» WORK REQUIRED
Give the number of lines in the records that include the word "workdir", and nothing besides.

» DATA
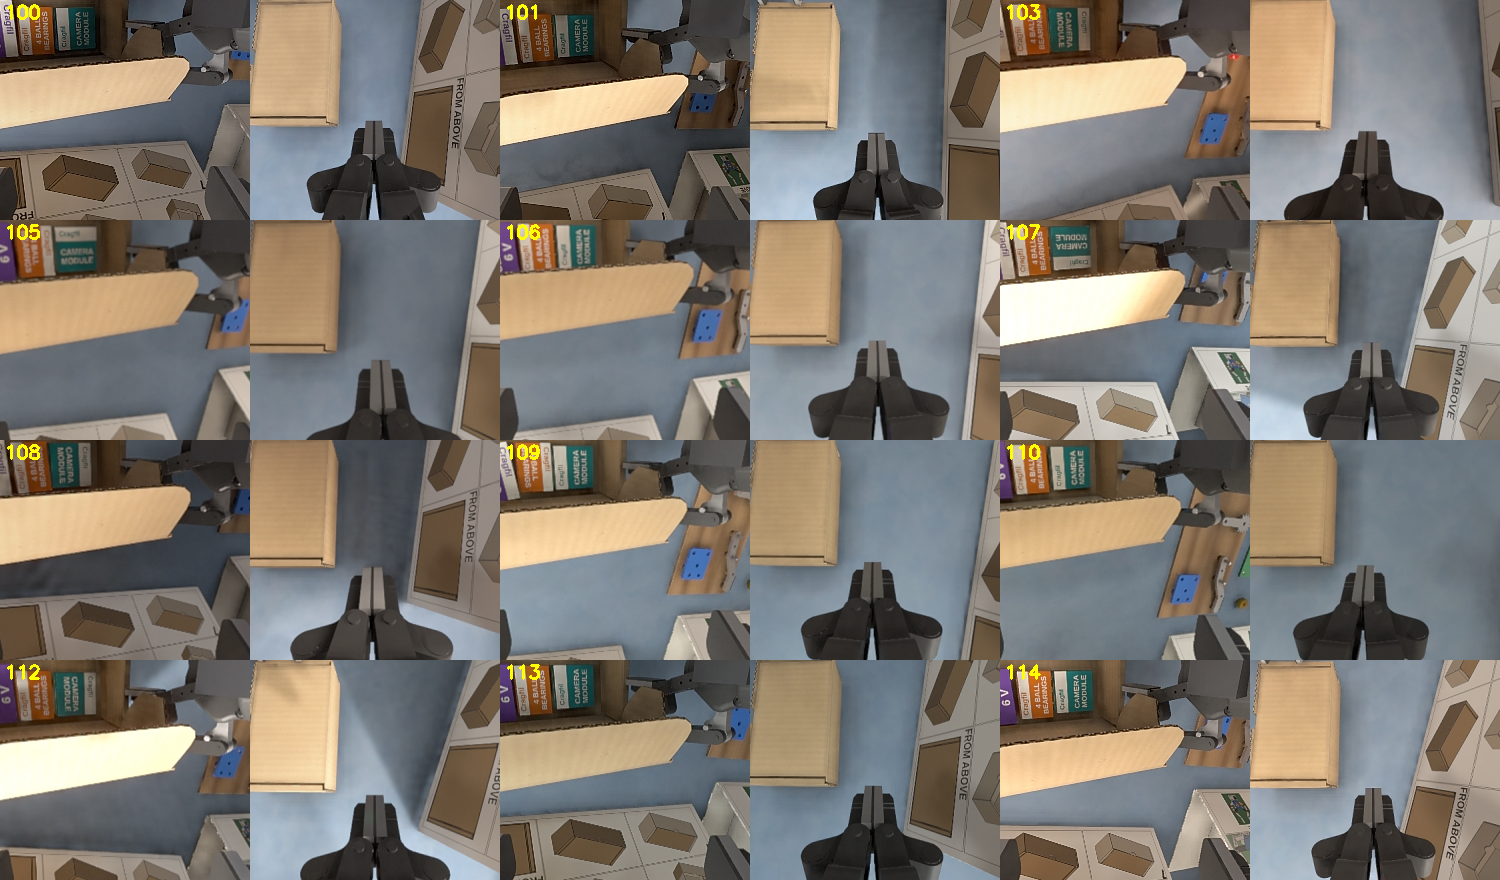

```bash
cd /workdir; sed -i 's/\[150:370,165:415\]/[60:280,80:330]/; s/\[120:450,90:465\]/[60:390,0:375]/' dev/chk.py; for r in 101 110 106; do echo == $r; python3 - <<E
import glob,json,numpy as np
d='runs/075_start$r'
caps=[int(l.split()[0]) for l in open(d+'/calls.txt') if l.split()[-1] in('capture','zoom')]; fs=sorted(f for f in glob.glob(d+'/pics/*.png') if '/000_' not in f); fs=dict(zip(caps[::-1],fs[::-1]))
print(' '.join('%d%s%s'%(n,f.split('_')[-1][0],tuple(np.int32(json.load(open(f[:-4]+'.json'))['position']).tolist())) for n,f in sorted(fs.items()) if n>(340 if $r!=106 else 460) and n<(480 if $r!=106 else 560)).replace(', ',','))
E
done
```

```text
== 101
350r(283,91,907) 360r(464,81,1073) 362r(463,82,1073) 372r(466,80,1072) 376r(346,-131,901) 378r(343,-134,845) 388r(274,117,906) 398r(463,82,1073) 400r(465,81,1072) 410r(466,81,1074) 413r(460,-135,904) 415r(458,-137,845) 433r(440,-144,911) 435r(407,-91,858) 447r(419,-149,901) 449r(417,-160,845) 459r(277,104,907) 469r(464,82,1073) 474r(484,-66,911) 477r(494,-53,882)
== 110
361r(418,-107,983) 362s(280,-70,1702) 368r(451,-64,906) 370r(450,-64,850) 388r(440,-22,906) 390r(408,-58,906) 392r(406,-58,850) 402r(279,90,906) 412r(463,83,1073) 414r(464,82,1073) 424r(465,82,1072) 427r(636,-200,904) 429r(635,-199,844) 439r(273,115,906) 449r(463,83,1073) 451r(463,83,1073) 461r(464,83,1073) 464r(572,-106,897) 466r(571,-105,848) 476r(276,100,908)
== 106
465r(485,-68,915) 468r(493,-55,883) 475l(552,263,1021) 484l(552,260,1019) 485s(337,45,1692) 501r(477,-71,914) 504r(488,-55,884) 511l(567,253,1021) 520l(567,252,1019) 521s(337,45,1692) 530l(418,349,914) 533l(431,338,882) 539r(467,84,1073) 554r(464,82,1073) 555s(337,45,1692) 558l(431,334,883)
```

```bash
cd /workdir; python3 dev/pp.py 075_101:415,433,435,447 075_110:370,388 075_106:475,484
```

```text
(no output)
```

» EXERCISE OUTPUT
2